Clone the repository, make sure you have a rust toolchain installed, do cargo build release, and then here are some fun invocations:
davidad@locus five-letters $ time ./target/release/five-letters | wc -l
100%|██████████| 5977/5977 [00:00<00:00, 8146293.00it/s]
Heap size of dancing links: 215760 bytes.
100%|██████████| 92/92 [00:00<00:00, 293.35it/s]
538
0.81 real 0.80 user 0.00 sys
(The above reproduces Matt Parker's headline number:)
davidad@locus five-letters $ time ./target/release/five-letters --keep-anagrams | wc -l
100%|██████████| 10175/10175 [00:00<00:00, 8139733.50it/s]
Heap size of dancing links: 366888 bytes.
100%|██████████| 110/110 [00:00<00:00, 170.27it/s]
831
1.69 real 1.68 user 0.00 sys
(The above reproduces the number from Benjamin Paassen's code.)

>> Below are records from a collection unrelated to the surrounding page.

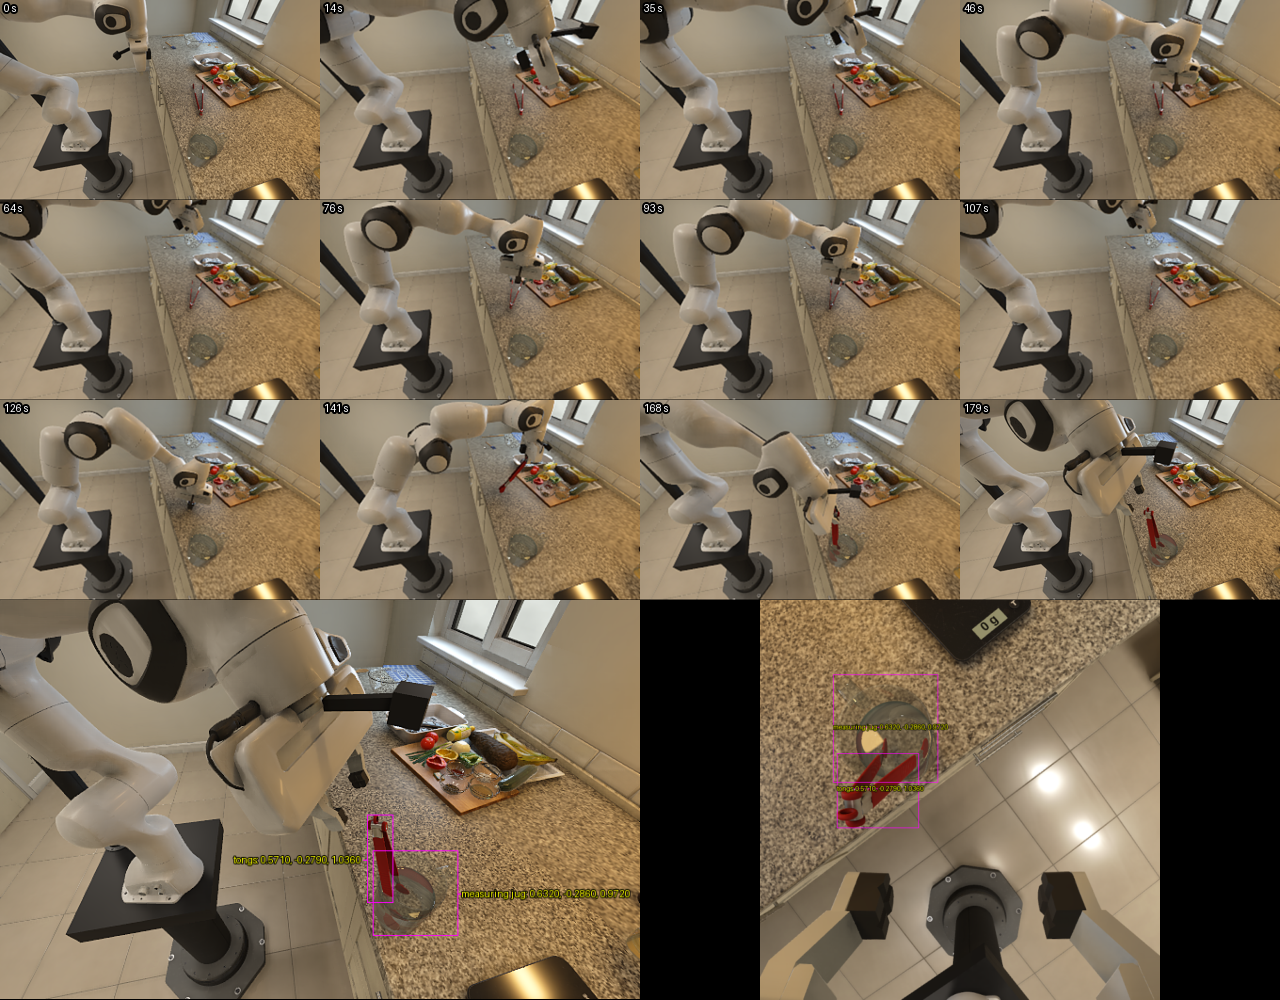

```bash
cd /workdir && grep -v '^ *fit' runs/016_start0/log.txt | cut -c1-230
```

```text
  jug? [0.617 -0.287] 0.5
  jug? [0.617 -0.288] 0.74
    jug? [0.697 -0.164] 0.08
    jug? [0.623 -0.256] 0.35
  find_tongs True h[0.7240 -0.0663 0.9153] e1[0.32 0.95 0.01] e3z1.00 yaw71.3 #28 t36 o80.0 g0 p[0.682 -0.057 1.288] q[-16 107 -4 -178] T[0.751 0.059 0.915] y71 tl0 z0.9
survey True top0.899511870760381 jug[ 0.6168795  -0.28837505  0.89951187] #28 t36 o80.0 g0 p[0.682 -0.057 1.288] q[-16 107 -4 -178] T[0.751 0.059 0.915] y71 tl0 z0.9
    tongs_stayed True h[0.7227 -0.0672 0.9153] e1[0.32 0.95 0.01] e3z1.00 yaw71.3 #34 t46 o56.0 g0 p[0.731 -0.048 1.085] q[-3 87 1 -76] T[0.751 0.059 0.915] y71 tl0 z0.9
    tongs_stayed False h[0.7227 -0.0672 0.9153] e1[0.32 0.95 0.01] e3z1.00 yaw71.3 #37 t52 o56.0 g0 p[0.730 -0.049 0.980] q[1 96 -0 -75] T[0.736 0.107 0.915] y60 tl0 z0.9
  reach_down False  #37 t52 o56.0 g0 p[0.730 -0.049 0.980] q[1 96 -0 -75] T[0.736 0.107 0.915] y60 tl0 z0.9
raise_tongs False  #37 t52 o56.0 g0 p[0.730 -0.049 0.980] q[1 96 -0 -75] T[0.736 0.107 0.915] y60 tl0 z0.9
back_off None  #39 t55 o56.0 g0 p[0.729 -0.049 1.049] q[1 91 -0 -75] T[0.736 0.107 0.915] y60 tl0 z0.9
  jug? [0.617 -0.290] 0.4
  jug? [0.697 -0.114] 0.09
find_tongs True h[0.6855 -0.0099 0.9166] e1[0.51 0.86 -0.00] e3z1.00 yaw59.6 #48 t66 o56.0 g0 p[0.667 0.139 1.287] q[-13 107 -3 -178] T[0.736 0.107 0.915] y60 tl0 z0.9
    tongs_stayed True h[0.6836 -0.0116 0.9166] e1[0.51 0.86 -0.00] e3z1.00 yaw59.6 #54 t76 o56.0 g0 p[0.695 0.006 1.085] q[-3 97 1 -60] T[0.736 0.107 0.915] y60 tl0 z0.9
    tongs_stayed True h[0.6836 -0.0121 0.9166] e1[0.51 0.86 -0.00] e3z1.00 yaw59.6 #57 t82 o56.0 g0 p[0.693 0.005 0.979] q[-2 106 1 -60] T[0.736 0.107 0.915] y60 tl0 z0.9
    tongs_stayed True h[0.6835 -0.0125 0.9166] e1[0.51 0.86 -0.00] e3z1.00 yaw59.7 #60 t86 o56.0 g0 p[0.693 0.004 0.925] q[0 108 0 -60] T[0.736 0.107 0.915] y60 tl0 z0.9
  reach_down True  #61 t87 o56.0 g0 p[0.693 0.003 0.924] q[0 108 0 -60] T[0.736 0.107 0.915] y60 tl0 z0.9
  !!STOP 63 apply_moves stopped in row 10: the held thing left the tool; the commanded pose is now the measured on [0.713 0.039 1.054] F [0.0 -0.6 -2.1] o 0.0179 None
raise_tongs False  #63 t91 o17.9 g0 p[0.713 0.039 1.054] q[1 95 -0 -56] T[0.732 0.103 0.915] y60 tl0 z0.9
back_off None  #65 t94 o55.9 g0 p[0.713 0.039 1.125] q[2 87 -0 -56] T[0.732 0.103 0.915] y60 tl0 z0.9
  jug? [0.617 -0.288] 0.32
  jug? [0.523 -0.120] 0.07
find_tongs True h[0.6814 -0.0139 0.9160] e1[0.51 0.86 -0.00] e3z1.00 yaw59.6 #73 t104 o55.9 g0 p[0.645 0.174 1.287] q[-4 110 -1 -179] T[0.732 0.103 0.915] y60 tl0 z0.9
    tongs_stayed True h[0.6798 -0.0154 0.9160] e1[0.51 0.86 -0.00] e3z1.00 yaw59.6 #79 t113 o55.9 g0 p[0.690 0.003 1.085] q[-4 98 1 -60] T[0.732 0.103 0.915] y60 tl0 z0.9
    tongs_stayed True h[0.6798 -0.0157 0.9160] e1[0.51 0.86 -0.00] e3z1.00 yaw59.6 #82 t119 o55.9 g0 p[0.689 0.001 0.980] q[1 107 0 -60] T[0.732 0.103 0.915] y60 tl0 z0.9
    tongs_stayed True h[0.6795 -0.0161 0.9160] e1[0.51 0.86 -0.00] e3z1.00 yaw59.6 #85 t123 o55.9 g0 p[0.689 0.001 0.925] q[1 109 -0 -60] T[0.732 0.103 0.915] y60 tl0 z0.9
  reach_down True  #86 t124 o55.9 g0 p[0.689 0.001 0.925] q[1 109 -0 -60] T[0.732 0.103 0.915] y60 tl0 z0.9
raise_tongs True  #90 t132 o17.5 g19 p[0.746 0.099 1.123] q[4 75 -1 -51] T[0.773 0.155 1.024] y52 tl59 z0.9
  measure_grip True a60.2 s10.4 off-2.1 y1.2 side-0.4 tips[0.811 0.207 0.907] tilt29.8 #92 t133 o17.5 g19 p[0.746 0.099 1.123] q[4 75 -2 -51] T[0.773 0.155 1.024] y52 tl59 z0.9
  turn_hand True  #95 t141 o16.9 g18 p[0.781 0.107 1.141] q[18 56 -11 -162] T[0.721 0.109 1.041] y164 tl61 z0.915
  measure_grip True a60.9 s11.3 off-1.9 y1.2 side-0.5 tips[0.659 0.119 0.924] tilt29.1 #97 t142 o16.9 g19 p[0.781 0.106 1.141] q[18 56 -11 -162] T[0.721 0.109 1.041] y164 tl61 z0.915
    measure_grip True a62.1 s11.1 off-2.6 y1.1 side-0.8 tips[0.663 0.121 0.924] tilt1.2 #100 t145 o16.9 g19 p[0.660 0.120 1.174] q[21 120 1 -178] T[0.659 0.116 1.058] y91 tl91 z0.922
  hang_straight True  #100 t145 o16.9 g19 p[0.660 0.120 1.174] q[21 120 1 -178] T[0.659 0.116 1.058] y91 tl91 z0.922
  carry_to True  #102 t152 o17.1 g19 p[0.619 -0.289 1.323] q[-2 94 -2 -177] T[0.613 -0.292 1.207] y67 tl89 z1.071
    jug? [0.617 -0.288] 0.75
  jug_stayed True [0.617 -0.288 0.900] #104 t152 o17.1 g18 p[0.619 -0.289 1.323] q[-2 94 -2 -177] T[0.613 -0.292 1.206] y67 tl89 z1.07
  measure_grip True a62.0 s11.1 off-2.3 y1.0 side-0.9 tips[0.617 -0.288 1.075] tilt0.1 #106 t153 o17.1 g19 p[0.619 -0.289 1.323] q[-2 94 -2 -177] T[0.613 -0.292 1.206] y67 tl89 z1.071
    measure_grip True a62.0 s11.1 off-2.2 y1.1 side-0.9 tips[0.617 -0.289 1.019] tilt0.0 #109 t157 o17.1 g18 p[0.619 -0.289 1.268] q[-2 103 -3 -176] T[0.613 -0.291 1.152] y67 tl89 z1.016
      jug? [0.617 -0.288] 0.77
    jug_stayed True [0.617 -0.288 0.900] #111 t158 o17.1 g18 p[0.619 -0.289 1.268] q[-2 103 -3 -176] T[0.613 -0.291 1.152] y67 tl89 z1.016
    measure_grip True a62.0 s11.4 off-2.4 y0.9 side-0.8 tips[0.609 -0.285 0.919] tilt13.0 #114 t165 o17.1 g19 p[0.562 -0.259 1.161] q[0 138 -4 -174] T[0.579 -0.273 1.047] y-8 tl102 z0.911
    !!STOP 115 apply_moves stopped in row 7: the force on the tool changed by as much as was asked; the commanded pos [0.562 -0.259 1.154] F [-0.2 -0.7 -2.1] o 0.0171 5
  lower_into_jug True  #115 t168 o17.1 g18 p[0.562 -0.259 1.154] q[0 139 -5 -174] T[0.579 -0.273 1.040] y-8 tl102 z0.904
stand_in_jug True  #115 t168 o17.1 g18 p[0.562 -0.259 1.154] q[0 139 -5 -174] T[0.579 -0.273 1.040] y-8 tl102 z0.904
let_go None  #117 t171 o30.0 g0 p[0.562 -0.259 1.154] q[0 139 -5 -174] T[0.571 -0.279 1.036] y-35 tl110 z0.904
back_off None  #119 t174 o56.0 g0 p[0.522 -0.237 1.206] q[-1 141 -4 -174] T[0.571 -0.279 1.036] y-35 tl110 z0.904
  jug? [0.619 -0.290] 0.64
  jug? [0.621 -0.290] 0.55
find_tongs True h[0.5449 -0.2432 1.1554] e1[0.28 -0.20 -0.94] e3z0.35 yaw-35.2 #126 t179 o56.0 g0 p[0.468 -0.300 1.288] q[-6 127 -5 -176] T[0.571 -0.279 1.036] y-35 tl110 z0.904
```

davidad@locus five-letters $ time ./target/release/five-letters --intersect-with words_wordle.txt
100%|███████████| 3806/3806 [00:00<00:00, 8336601.00it/s]
Heap size of dancing links: 137604 bytes.
100%|███████████| 57/57 [00:00<00:00, 911.73it/s]
fjord waltz vibex gucks nymph
0.40 real 0.19 user 0.00 sys
(The above reproduces Matt Parker's sole solution that intersects with the wordle guess list:)
davidad@locus five-letters $ time ./target/release/five-letters -f words_wordle.txt --keep-anagrams
100%|███████████| 8324/8324 [00:00<00:00, 6707721.00it/s]
Heap size of dancing links: 300252 bytes.
100%|███████████| 94/94 [00:00<00:00, 226.28it/s]
waqfs jumby vozhd glent prick
waqfs jumby vozhd kreng clipt
waqfs jumby vozhd pling treck
waqfs jumpy vozhd bling treck
waqfs jumpy vozhd brick glent
waqfs vozhd bemix grypt clunk
waqfs vozhd cimex blunk grypt
waqfs vozhd cylix kempt brung
waqfs vozhd xylic kempt brung
fjord vibex waltz gucks nymph
fjord vibex waltz gymps chunk
0.89 real 0.89 user 0.00 sys
Finally, here we answer a question not addressed in the video: what if we analyze only the Wordle guess list, without reference to words_alpha.txt? It turns out the Wordle list has some that the latter doesn't, such as waqfs, gymps, vozhd, brung, and grypt, making several more solutions possible. But I still think there's no doubt that fjord vibex waltz gucks nymph is the best solution, so nothing groundbreaking here! (I tried it with the official Scrabble word list and got the exact same result, so presumably that had some influence on Wordle's list of 5-letter words.)